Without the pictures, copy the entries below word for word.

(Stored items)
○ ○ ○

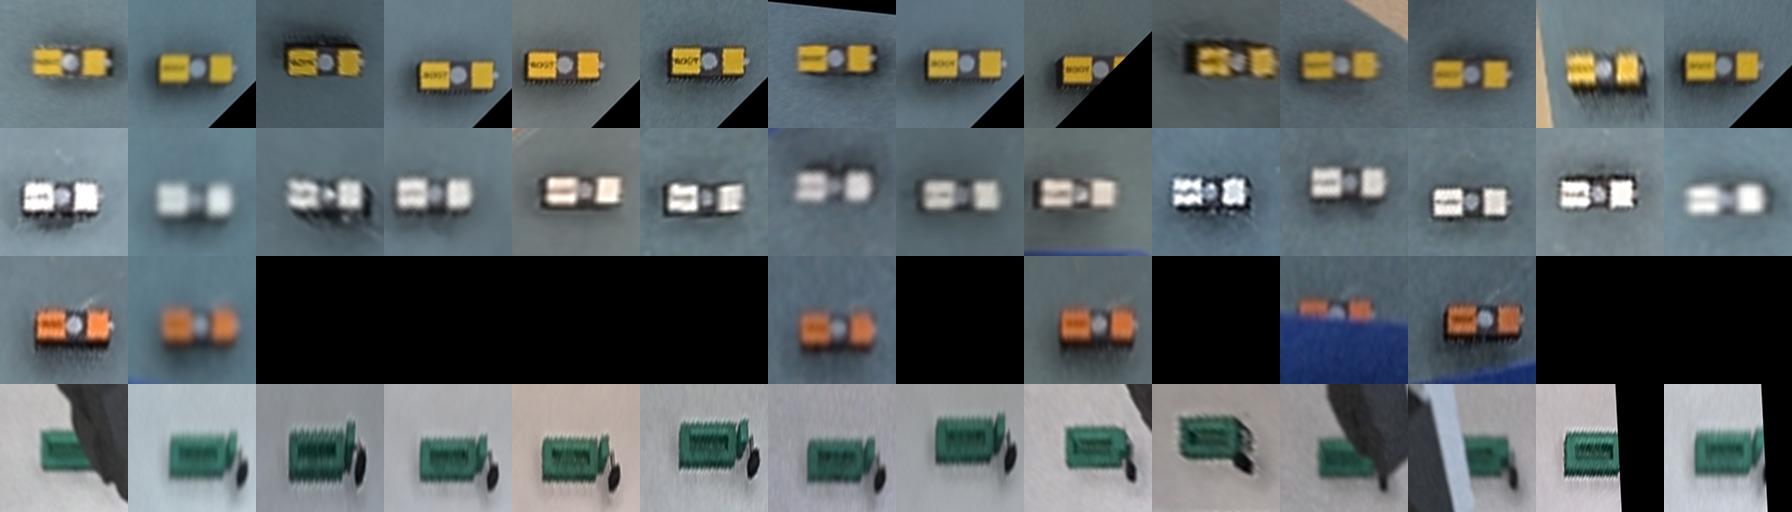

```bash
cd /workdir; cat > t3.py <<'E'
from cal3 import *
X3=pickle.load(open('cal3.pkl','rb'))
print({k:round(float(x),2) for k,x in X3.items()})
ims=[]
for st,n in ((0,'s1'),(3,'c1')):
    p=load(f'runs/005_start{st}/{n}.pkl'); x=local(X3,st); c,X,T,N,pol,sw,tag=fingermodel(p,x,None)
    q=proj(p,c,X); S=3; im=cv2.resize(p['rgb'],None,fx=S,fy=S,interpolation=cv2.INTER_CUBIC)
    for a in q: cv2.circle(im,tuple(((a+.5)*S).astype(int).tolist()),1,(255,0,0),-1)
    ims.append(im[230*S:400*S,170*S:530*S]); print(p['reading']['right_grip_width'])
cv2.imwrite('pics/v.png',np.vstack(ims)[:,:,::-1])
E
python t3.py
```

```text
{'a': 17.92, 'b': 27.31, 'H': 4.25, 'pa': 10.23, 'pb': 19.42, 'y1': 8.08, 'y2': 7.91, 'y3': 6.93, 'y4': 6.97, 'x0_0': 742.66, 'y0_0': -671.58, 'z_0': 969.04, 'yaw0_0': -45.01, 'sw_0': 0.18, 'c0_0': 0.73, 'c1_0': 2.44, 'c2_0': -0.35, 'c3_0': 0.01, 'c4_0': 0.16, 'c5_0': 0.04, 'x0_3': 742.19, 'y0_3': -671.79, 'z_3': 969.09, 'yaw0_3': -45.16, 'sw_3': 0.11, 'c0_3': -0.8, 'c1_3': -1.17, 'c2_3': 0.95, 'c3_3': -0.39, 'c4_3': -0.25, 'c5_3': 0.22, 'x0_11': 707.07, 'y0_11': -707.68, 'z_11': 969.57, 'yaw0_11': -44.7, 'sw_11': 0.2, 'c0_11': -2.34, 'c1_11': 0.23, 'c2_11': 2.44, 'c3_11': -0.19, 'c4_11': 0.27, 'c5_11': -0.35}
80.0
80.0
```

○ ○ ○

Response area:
```bash
cd /workdir; cat > t3.py <<'E'
from cal3 import *
X3=pickle.load(open('cal3.pkl','rb'))
print({k:round(float(x),2) for k,x in X3.items()})
ims=[]
for st,n in ((0,'s1'),(3,'c1')):
    p=load(f'runs/005_start{st}/{n}.pkl'); x=local(X3,st); c,X,T,N,pol,sw,tag=fingermodel(p,x,None)
    q=proj(p,c,X); S=3; im=cv2.resize(p['rgb'],None,fx=S,fy=S,interpolation=cv2.INTER_CUBIC)
    for a in q: cv2.circle(im,tuple(((a+.5)*S).astype(int).tolist()),1,(255,0,0),-1)
    ims.append(im[230*S:400*S,170*S:530*S]); print(p['reading']['right_grip_width'])
cv2.imwrite('pics/v.png',np.vstack(ims)[:,:,::-1])
E
python t3.py
```

```text
{'a': 17.92, 'b': 27.31, 'H': 4.25, 'pa': 10.23, 'pb': 19.42, 'y1': 8.08, 'y2': 7.91, 'y3': 6.93, 'y4': 6.97, 'x0_0': 742.66, 'y0_0': -671.58, 'z_0': 969.04, 'yaw0_0': -45.01, 'sw_0': 0.18, 'c0_0': 0.73, 'c1_0': 2.44, 'c2_0': -0.35, 'c3_0': 0.01, 'c4_0': 0.16, 'c5_0': 0.04, 'x0_3': 742.19, 'y0_3': -671.79, 'z_3': 969.09, 'yaw0_3': -45.16, 'sw_3': 0.11, 'c0_3': -0.8, 'c1_3': -1.17, 'c2_3': 0.95, 'c3_3': -0.39, 'c4_3': -0.25, 'c5_3': 0.22, 'x0_11': 707.07, 'y0_11': -707.68, 'z_11': 969.57, 'yaw0_11': -44.7, 'sw_11': 0.2, 'c0_11': -2.34, 'c1_11': 0.23, 'c2_11': 2.44, 'c3_11': -0.19, 'c4_11': 0.27, 'c5_11': -0.35}
80.0
80.0
```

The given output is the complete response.